The new NICE guidance applies to the treatment of an acute episode of aTTP in adults and in young people aged 12 years and over who weigh at least 40kg.
The decision to recommend Cablivi (caplacizumab) is based on data from the phase III HERCULES study, which compared the efficacy and safety of Cablivi compared to placebo, plus standard of care, in 145 patients with aTTP.
The results from that study showed that Cablivi in addition to standard of care, when compared to placebo, decreased the median time for platelets to recover to normal levels and reduced the risk of death, as well as recurrence of TTP or formation of major clots in blood vessels.
Although Cablivi is an ultra-rare disease treatment and was initially set to be considered with NICE’s Highly Specialised Technology (HST) process, it was finally assessed under the Single Technology Appraisal (STA) process.
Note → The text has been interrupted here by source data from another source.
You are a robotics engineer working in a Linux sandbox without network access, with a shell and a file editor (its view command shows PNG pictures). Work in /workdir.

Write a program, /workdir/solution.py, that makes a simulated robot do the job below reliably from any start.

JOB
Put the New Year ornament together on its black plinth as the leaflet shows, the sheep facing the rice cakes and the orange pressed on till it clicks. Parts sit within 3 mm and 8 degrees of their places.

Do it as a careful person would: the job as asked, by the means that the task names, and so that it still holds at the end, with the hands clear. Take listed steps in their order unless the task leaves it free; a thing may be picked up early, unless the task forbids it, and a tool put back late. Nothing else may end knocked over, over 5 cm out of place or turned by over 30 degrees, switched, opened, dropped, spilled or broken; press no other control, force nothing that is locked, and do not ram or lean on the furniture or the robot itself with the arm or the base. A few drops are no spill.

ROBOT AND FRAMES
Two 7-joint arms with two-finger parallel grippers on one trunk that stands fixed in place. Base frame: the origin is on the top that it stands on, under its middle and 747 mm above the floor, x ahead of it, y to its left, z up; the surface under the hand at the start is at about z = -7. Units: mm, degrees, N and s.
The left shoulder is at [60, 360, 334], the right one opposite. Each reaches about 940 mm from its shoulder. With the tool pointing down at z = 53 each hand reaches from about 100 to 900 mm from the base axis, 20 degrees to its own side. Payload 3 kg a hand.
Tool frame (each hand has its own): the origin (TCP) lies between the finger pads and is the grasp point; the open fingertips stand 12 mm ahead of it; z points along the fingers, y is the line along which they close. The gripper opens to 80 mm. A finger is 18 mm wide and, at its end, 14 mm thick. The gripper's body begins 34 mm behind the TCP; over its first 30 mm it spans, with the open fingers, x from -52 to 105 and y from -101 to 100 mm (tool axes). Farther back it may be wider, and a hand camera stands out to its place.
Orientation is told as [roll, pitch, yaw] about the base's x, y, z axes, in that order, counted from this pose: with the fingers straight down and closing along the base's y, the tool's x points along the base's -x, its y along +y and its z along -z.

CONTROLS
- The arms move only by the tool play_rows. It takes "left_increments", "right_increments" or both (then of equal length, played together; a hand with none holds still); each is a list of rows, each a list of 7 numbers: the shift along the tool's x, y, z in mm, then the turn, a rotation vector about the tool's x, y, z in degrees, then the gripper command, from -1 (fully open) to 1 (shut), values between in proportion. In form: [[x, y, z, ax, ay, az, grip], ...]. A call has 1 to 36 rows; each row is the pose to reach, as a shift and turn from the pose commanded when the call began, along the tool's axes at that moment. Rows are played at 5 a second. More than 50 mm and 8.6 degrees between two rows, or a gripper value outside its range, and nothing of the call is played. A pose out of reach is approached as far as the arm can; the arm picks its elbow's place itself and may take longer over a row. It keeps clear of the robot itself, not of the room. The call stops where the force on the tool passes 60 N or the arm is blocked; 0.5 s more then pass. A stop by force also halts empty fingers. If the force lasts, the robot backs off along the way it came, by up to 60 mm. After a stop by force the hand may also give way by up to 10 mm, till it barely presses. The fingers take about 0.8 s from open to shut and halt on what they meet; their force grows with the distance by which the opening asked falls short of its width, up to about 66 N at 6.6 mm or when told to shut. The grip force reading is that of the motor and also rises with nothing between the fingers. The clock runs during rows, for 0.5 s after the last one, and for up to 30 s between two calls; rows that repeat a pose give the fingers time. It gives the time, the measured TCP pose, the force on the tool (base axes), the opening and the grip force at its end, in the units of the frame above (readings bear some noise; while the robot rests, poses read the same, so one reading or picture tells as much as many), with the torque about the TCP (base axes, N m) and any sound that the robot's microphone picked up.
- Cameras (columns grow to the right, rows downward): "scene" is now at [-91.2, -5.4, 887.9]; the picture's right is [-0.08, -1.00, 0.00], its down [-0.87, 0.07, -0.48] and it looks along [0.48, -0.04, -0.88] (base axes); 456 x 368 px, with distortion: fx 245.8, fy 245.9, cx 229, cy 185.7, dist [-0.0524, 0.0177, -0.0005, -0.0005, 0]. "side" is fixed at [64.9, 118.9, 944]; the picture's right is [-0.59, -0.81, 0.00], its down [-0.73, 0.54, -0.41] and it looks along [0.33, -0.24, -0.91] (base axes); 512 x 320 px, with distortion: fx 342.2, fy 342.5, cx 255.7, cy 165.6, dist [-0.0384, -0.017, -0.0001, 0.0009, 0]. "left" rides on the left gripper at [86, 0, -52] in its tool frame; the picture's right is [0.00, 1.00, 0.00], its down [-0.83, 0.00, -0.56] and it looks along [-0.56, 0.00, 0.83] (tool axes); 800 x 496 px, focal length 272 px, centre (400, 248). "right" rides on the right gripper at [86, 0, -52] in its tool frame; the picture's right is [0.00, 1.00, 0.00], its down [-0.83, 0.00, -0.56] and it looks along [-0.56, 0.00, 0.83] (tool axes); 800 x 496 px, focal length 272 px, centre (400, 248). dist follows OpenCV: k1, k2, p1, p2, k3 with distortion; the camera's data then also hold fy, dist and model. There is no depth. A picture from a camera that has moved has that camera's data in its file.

“We are pleased that NHS patients will be granted access to this treatment in the future. It has, however, been a long-awaited result, delaying access for those most in need, and one which could have been simplified if Cablivi had been assessed under the Highly Specialised Technology process,” said Deborah Lough, head of Rare Blood Disorders, UK & Ireland, Sanofi Genzyme.
“Throughout this time, we have remained committed to aTTP patients through the free supply scheme we have had in place for over two years. We now hope that the forthcoming NICE Methods Review and Innovative Drugs Fund consultation will fix the ongoing barriers for patients,” she added.